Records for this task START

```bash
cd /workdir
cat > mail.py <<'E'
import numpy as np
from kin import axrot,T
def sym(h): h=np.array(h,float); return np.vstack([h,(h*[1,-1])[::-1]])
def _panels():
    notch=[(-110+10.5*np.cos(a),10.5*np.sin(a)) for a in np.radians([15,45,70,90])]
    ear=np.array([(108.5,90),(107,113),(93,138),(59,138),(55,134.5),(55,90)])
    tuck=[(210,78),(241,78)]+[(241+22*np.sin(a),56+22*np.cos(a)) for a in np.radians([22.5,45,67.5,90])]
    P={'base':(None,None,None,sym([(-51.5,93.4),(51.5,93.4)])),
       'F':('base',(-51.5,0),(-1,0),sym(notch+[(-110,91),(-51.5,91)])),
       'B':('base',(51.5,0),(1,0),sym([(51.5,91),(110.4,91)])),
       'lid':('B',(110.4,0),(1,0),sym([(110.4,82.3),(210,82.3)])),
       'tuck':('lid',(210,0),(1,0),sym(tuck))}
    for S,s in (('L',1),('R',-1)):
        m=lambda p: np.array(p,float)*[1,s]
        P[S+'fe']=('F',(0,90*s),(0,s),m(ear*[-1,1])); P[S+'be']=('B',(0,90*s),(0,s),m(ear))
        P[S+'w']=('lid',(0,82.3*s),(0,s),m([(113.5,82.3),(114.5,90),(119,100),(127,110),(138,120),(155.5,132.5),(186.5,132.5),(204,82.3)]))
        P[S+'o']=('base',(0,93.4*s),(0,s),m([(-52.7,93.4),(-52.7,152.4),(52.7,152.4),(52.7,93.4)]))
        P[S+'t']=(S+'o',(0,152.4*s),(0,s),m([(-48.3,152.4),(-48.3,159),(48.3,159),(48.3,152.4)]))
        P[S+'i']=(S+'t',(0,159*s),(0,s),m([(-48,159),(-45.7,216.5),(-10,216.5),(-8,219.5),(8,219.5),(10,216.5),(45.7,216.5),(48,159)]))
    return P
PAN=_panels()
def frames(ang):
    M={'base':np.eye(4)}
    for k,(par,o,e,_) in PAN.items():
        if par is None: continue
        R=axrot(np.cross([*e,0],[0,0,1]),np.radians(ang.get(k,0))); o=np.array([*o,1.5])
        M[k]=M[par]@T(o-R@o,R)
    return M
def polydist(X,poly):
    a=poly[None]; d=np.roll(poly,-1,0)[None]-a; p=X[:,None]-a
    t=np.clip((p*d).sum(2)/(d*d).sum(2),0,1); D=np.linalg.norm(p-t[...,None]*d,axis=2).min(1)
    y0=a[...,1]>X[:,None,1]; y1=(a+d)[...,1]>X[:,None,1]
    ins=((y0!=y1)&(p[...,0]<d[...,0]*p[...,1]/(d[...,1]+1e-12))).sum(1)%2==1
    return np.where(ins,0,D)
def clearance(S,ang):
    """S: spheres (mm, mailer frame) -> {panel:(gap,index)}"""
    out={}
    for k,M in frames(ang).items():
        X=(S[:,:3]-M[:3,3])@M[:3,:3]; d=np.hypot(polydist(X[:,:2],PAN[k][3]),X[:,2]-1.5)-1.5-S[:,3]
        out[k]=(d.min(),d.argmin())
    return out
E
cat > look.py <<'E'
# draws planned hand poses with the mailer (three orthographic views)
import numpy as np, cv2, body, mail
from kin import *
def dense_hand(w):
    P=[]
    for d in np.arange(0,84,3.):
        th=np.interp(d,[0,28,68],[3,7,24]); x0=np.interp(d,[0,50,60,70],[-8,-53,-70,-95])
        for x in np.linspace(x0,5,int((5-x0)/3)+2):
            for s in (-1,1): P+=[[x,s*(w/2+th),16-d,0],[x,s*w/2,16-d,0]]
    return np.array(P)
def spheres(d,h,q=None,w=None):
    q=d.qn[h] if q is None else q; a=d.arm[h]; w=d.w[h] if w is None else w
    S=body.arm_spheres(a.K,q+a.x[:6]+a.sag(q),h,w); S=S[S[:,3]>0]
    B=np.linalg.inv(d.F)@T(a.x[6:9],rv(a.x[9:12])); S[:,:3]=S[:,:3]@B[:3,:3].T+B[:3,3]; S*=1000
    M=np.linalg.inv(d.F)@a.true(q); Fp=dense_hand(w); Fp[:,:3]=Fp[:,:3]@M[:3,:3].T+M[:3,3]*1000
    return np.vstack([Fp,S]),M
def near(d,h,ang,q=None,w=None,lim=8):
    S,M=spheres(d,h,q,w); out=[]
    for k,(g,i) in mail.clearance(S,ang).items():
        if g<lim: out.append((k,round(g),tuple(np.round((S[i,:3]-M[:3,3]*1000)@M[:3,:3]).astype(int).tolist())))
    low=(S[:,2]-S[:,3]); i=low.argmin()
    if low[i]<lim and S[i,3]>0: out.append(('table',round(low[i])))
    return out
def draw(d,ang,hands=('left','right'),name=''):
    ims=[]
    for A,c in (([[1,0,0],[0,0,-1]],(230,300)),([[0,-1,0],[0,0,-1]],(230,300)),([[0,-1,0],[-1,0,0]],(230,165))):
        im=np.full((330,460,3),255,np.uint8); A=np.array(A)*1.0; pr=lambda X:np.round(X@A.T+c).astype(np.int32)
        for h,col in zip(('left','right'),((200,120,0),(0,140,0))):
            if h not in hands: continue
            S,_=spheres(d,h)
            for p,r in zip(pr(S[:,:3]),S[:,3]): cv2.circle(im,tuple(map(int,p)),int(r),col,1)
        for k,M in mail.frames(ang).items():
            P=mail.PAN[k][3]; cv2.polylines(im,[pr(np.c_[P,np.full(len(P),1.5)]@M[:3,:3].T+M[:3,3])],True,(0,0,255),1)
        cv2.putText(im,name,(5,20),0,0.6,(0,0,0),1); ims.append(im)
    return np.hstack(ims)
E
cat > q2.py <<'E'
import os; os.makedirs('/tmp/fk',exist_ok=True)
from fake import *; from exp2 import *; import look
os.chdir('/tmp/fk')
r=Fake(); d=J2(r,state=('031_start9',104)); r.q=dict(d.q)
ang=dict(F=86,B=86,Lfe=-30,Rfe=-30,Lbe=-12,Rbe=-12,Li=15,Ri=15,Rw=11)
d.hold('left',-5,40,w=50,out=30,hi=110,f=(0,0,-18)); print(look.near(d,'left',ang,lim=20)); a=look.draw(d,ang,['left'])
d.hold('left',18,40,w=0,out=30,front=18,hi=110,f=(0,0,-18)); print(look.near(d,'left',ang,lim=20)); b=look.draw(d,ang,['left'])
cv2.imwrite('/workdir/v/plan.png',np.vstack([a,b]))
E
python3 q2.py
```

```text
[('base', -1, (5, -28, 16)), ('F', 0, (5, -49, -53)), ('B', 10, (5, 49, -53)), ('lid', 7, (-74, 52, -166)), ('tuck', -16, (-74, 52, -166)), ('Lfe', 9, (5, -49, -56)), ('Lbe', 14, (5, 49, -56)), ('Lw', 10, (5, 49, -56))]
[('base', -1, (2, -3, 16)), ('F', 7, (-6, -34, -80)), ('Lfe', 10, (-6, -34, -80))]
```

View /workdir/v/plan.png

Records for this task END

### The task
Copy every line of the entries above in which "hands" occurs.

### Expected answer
def draw(d,ang,hands=('left','right'),name=''):
            if h not in hands: continue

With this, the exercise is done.